Waitlisted - Is there a more obnoxious word to lay on the dreams of a sparkling and smart college hopeful? Sure, rejected is worse, and denied but nice try is also tough to swallow. Harvard rejects 33,000 applicants each year – it has a 6 percent acceptance rate – which means at $100 an application, the admissions office clears $3.3 million a year shattering dreams of smart people. If you think that sounds like fun, you may have your own issues. Taking all that into account, Harvard fields good football and basketball teams, so, once again, perhaps sports matters more than it should, but it remains a major factor in the admissions office.

Beach to Broad Street - Annie Judge, who tore it up at Cape starting four years in field hockey and lacrosse, is nestled in at Temple University, keeping the road open from Kings Highway to North Broad Street. Annie Frederick, Taylor Gooch and Lizzie Frederick all landed at Temple to play lacrosse, while Annie Judge becomes the Owls’ first field hockey player from Cape. Kat Judge is just across town at Penn working on a master’s degree in social work. The Owls’ first two games are in California – Aug. 24 at UC Davis and Aug. 26 at Pacific. Temple also plays at Liberty, where Darby Brennan of Milford is a freshman, and Drexel, where junior Tess Bernheimer (Cape) is excelling on the field and in the classroom. Tess has started all 38 games since arriving at Drexel.   
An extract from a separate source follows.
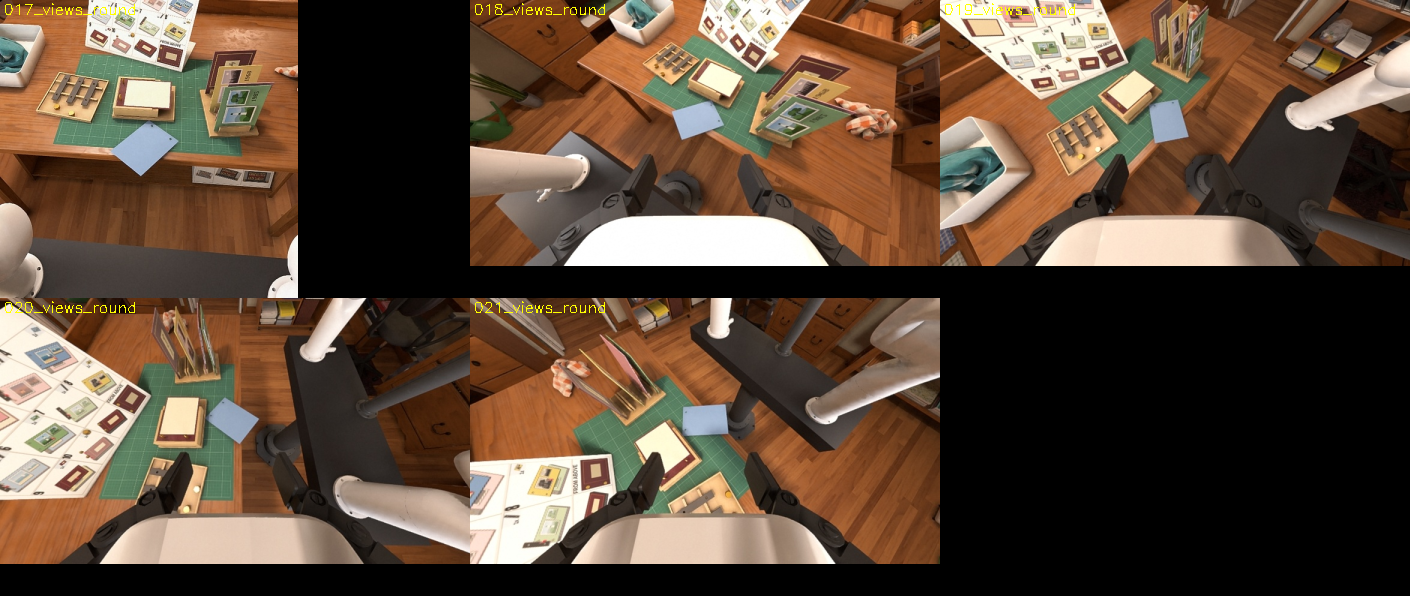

Simply red - The newly resurfaced and relined Cape track is down, and it is first-class awesome, just like the high school building, which is about to get 16 classrooms bigger. Track was six lanes and black when it was built in 1975, later resurfaced blue and no red. There is no room to expand to eight lanes, and red is the most common color for tracks around the world and it just holds up the best, which is why there’s no blue dirt. The track upgrade costs $350K, and if you’re worried about your tax dollars, first you have to own real estate, then calculate the percentage of your tax payment toward this project, and it is chump change. A citizen from out of town asked me: “Did Cape Gazette customers balk when the price of the paper went from 50 cents to a dollar?” I told him, “I hope no one who reads my column makes a 50-cent decision on the worth of my writing.”

Snippets - I’m a newspaper guy. I’ve been hanging around them since I was 14. I have way-back relatives I’ve never met who wrote for The New York Times, while another owned a small-town newspaper. I always told my students, “I’m a newspaperman on loan to the education system. I’m just a different cat.” Flowing sports into politics or reversing it, politics into sports, is going to agitate the stay-in-your-lane crowd who get to criticize everyone. I like what Shannon Sharpe said speaking about political activism as it relates to Michael Jordan. “Mike wants to swim without getting wet,” Sharpe said, to which I reply, “Go on now, git!”